Bristol-Myers Squibb melanoma drug Yervoy may extend patients' lives up to 10 years
PRINCETON, N.J.—Bristol-Myers Squibb Co. has announced results from a pooled analysis of survival data for 12 studies— consisting of 1,861 subjects total—in patients with metastatic or locally advanced or unresectable melanoma who were treated with Yervoy (ipilimumab) at different doses and regimens.

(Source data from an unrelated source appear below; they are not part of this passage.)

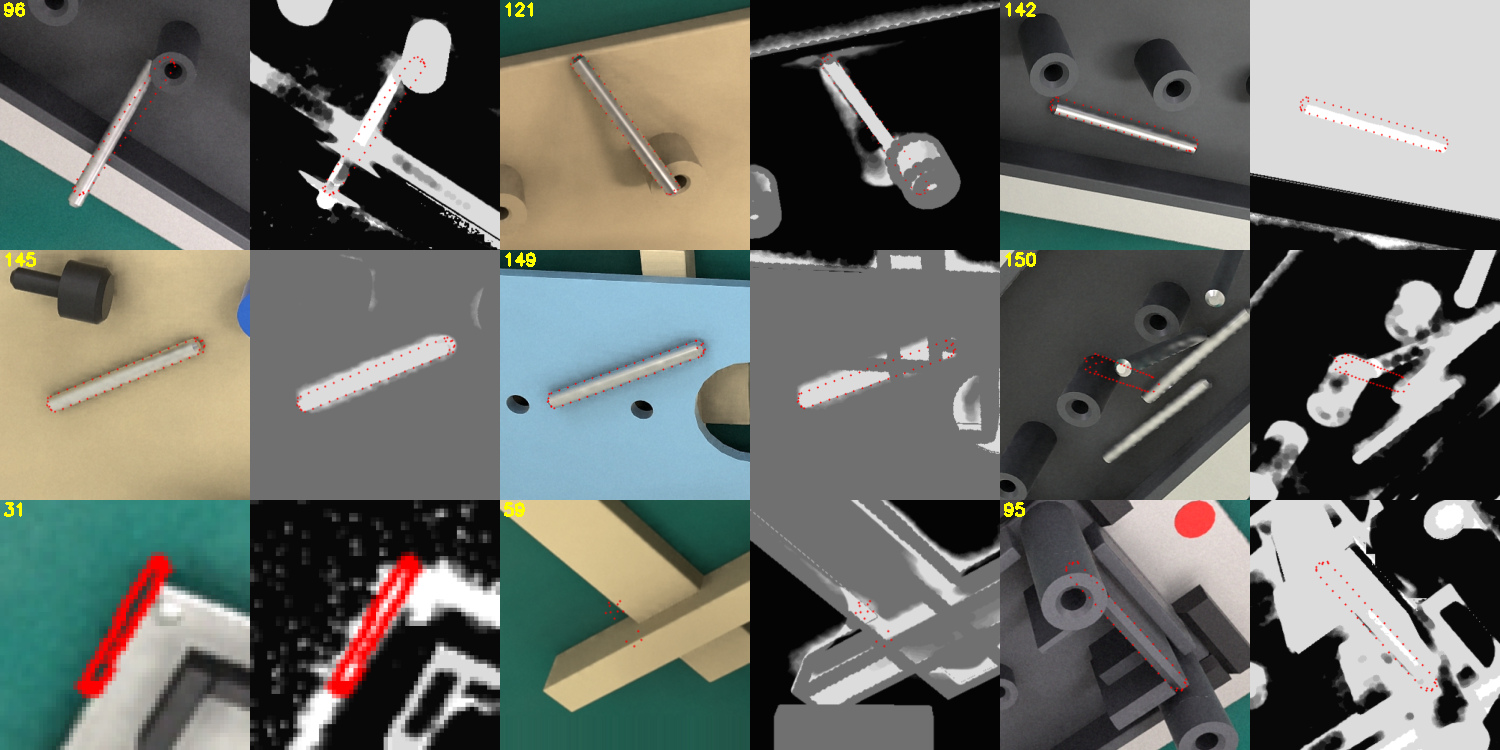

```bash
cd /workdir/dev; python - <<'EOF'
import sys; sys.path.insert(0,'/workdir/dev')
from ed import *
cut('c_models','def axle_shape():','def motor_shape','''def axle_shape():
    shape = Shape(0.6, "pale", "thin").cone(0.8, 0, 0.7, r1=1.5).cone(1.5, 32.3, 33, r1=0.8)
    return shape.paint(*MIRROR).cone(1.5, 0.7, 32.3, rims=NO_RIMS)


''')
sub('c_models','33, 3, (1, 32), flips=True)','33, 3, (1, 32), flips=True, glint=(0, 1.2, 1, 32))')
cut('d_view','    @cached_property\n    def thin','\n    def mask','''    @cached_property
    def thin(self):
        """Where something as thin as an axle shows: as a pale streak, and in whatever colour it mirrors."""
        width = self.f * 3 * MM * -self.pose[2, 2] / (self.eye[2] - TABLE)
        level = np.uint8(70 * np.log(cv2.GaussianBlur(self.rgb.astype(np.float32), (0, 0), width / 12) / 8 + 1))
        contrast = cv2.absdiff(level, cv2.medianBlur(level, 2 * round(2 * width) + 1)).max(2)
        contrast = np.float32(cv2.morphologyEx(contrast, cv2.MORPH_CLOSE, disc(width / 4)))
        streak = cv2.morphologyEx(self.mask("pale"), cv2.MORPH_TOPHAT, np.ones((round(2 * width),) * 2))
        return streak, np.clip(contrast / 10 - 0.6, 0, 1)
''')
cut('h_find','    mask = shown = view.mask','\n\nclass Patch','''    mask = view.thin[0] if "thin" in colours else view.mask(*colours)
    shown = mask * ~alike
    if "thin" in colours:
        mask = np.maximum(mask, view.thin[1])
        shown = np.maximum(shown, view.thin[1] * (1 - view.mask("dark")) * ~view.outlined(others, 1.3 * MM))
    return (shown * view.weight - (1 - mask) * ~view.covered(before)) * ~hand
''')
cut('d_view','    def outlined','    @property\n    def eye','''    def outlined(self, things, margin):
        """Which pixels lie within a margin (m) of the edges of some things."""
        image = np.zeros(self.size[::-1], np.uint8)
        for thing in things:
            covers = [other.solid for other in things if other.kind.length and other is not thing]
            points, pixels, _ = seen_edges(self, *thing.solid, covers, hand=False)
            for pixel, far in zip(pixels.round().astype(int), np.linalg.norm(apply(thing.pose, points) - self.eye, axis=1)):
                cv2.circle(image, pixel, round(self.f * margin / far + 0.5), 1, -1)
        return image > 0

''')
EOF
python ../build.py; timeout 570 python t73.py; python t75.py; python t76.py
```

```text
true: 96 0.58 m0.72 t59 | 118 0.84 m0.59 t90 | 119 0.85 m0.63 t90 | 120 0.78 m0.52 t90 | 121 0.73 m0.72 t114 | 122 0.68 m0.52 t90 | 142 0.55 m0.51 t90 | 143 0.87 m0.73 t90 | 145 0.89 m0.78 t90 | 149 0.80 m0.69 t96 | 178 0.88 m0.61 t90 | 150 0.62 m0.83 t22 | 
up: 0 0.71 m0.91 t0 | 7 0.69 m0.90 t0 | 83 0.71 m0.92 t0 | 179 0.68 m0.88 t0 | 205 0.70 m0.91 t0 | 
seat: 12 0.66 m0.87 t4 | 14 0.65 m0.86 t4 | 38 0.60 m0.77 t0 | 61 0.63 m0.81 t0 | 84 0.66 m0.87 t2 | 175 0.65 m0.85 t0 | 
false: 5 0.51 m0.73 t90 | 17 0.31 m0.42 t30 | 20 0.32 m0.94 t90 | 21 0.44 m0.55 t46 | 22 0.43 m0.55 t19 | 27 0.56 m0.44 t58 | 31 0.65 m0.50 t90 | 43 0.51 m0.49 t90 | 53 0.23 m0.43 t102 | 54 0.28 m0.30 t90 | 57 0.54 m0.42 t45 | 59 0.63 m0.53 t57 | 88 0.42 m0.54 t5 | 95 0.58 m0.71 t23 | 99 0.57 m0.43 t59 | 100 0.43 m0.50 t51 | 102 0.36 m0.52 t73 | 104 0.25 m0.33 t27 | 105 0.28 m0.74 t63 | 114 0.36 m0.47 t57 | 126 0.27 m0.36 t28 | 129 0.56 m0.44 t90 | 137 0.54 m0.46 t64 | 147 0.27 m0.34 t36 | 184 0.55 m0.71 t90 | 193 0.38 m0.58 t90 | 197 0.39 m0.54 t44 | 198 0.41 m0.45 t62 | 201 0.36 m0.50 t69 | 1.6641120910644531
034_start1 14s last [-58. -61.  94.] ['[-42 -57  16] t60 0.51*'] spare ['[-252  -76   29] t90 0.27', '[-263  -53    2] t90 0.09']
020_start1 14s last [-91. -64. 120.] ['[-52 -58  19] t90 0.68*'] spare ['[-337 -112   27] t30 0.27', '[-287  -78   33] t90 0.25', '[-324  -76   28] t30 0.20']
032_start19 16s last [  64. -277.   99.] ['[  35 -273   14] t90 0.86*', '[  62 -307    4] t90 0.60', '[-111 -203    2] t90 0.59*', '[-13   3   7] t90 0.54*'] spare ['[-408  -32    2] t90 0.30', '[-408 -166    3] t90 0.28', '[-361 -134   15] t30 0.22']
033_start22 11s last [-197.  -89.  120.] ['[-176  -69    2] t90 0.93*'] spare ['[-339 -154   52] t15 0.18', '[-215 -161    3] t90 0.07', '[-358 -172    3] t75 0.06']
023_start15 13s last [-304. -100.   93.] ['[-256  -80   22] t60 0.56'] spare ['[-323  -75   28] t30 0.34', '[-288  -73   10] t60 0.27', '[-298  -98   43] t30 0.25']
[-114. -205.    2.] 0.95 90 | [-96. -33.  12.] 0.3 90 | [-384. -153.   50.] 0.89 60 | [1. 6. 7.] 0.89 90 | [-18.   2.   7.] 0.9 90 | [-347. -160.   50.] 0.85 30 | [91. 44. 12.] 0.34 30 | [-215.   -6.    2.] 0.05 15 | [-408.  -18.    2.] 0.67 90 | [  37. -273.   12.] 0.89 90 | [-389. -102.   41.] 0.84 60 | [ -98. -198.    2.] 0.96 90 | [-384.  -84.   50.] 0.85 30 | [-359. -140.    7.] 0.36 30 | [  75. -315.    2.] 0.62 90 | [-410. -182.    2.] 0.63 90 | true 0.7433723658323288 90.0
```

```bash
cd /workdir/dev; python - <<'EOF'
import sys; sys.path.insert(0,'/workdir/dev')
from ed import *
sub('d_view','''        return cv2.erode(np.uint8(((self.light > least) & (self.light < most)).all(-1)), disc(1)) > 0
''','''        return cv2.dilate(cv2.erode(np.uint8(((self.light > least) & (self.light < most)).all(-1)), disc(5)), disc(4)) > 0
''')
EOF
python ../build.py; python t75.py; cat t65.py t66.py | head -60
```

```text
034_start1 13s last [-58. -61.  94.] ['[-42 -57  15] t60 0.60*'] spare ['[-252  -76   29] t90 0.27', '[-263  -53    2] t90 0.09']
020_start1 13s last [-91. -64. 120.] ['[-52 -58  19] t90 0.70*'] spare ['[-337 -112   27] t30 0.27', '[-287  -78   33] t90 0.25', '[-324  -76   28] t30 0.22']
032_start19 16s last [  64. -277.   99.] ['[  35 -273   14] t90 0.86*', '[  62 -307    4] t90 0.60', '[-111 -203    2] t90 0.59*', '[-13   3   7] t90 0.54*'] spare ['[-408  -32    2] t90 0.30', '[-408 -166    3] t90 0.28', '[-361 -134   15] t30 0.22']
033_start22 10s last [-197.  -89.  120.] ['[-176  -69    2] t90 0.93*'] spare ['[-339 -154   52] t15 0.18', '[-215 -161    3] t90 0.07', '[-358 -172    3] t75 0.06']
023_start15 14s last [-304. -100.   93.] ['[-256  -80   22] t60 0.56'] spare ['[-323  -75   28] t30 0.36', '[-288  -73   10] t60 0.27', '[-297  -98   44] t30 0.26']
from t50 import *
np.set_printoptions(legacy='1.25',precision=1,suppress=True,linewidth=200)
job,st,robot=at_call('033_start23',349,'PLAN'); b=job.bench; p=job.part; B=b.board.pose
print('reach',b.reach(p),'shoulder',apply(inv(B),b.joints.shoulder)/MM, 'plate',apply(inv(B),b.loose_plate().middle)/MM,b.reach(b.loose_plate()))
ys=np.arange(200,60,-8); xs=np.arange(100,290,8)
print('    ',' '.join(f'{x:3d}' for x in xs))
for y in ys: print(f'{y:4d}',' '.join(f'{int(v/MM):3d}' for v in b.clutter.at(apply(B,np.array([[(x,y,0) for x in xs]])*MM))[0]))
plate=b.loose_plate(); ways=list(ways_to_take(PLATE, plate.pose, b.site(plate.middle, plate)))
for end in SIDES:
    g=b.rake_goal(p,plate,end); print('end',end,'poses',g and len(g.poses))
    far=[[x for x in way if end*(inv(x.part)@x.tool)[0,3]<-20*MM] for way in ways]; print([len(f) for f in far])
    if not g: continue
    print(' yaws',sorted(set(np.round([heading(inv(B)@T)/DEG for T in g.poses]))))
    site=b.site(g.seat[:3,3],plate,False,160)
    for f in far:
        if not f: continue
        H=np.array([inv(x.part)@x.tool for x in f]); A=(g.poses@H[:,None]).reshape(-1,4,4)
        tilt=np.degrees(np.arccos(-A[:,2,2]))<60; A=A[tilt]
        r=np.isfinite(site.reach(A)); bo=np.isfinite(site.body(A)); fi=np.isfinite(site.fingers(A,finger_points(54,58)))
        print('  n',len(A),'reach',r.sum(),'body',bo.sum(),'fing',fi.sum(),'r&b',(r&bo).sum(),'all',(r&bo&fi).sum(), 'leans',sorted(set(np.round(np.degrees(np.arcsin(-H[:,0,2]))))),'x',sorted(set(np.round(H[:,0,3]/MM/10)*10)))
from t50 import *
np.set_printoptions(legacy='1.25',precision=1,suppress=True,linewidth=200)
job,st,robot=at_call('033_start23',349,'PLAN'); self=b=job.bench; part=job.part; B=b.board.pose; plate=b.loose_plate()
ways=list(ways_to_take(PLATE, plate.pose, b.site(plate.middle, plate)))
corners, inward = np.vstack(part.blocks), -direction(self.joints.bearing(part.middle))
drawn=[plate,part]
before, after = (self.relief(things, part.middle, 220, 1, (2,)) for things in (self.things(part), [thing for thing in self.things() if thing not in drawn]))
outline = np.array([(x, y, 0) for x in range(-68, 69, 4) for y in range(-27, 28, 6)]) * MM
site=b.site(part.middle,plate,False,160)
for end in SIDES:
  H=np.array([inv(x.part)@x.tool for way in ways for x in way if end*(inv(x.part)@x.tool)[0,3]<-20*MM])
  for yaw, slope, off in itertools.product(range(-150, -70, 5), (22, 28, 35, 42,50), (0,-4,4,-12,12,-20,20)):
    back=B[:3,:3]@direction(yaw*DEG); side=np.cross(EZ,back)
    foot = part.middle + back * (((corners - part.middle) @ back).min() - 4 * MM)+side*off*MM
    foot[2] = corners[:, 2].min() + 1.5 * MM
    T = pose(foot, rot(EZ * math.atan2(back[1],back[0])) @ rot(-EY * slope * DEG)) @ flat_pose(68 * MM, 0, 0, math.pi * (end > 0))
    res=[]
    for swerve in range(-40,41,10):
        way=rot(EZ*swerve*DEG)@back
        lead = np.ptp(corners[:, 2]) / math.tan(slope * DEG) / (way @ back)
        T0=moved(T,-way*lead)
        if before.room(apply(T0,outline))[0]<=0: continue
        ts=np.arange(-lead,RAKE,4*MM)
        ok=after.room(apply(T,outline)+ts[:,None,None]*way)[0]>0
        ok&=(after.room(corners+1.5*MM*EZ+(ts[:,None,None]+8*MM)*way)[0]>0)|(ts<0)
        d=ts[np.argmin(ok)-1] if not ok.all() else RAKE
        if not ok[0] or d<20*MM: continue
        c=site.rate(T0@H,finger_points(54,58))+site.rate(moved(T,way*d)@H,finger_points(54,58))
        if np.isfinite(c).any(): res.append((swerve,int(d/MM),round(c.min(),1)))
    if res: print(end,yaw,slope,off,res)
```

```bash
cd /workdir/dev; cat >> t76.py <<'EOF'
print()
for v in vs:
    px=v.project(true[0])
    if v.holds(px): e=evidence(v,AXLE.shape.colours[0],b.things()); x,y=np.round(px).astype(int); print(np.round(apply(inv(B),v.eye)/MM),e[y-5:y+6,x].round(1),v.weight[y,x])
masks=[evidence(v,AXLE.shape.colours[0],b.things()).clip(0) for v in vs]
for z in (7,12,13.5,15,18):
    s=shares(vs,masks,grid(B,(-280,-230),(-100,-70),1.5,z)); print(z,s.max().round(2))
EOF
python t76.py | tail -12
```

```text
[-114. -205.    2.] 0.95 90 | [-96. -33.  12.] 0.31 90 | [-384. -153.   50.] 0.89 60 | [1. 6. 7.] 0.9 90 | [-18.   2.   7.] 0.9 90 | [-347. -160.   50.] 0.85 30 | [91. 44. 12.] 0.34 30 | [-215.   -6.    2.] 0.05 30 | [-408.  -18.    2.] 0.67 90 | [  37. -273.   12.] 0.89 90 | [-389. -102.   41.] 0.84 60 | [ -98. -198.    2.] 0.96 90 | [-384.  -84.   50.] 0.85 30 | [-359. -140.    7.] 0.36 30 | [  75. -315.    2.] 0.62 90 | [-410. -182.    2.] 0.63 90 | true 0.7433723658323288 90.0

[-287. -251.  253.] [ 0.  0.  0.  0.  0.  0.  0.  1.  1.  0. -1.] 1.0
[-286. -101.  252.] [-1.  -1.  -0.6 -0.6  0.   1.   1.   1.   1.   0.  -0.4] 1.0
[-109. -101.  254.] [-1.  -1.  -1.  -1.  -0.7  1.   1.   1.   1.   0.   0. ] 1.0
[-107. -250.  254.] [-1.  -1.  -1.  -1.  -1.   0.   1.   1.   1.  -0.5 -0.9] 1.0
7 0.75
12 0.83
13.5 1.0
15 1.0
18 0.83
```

Central to these announced results, the data for which will be presented at the 2013 European Cancer Congress Sept. 28, is that a plateau in the survival curve begins at approximately three years, with follow-up of up to 10 years in some patients.
"This pooled analysis reinforces the long-term survival data seen in the individual studies and provides additional insight into the overall survival of metastatic melanoma patients treated with Yervoy," said Brian Daniels, senior vice president of global development and medical affairs. "The durability and consistency of long-term survival observed in this analysis is encouraging as we continue to advance the research and development of our immuno-oncology portfolio."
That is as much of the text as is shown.